In the final case of being retired, there is often a requirement to be able to prove that you can live off savings and/or your pension. As the ever helpful Friedrich Bruckner pointed out in a discussion on the matter in a Facebook group, Article 8 (4) of Directive 2004/38/EC on the Rights of Citizens of the European Union also clarifies that:

Member States may not lay down a fixed amount which they regard as ‘sufficient resources’, but they must take into account the personal situation of the person concerned. In all cases this amount shall not be higher than the threshold below which nationals of the host Member State become eligible for social assistance, or, where this criterion is not applicable, higher than the minimum social security pension paid by the host Member State.

The Niederlassungs- und Aufenthaltsgesetz (NAG) outlines in Article 11 about the conditions (including on humanitarian grounds) that must be satisfied (or must not exist) for the granting of an residence permit (Aufenthaltstitel) to a foreign citizen. Paragraph 5 of that Article defines the conditions about what constitutes not being a financial burden to a local authority, and this the amount that is stipulated if required to confirm adequate financial means – based on the reference amounts (Richtsätze) in accordance with Article 293 of the General Social Insurance Act (ASVG;  Allgemeines Sozialversicherungsgesetz).

One misconception is that the annual minimum amount you have to have to not be a burden to the local authorities is also the amount you are required to hold in a bank account at all times – it is of course very wishful thinking to require someone to have EUR 11,000 or so lying around on the side. Austrians are traditionally a country of savers – although in the low interest rate environment, there is not the incentive that there once was. Part of the naturalisation process for me also includes ensuring that I re-establish an adequate cushion to also include the costs that arise in relation to my son, since he will also be naturalising with me.

However, there is some news – namely that life circumstances are to be taken into consideration – so that a retired person living in a home they own outright, and therefore having less costs, will have this fact taken into consideration – and so it should be possible to prove adequate financial means despite more modest circumstances (e.g. a low pension), although this could continue to be an area of particular concern for those feeling the pinch from a pension paid out in sterling.

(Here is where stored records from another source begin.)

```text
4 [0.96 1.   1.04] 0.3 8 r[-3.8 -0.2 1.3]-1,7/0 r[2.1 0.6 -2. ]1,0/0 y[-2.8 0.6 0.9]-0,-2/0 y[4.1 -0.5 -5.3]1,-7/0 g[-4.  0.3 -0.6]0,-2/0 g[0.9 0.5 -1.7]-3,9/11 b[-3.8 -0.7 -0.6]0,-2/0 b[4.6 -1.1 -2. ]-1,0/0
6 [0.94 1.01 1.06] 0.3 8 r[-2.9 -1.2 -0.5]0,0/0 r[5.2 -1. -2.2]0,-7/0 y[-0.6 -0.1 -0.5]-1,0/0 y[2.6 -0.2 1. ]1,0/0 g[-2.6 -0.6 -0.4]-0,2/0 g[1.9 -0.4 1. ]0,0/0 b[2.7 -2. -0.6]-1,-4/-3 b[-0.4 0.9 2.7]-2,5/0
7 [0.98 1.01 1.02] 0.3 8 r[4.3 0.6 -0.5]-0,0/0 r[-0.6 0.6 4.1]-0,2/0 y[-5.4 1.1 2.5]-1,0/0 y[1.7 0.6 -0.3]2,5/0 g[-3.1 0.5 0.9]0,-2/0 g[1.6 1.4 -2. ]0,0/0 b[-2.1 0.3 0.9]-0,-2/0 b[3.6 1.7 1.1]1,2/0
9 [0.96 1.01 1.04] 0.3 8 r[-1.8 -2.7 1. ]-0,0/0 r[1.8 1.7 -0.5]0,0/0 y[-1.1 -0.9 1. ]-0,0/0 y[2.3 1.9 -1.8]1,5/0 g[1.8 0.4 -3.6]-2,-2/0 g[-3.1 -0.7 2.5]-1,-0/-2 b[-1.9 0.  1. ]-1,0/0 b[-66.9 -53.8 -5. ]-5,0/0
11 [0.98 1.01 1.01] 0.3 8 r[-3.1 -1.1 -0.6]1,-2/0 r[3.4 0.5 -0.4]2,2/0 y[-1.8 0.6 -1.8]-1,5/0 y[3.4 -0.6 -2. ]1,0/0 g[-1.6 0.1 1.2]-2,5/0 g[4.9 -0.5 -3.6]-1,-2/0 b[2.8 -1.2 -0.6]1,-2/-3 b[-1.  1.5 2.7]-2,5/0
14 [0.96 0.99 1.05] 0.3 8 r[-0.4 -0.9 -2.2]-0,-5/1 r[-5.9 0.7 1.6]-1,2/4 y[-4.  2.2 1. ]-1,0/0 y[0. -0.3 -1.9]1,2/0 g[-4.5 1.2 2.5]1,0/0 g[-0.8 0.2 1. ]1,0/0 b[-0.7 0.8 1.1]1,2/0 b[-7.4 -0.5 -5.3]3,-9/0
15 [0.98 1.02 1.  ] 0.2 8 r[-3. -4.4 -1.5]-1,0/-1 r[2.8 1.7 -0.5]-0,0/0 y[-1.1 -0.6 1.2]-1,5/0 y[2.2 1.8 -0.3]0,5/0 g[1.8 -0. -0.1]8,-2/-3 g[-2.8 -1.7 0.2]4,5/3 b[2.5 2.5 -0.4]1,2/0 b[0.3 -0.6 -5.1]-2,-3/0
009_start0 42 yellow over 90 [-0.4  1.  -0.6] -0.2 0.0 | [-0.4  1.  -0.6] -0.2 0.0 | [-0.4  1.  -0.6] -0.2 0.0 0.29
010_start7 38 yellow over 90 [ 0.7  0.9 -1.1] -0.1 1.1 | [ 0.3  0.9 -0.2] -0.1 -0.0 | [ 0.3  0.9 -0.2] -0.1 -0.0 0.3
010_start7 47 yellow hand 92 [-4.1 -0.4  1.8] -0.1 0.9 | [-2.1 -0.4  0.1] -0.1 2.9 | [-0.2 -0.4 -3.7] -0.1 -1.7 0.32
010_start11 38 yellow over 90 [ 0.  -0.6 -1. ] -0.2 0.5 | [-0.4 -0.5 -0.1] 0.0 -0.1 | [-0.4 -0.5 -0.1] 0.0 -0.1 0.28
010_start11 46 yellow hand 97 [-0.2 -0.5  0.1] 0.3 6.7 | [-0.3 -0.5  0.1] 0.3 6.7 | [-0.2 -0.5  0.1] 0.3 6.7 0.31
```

Taking a step back to the issue of citizenship and naturalisation, from having dealt more with seeking residence, in addition to showing proof of adequate income  I have to prove that I do not have precarious financial circumstances – showing my regular income and outgoings, information about property owned (including proving that I am not in arrears on payments). Having touched upon the costs of naturalisation before (EUR 750 + 10% for the application; GBP 321 for revoking British citizenship; as well as the movable feast depending on life circumstances for sworn translation) the process might also become a genuine financial hurdle for some.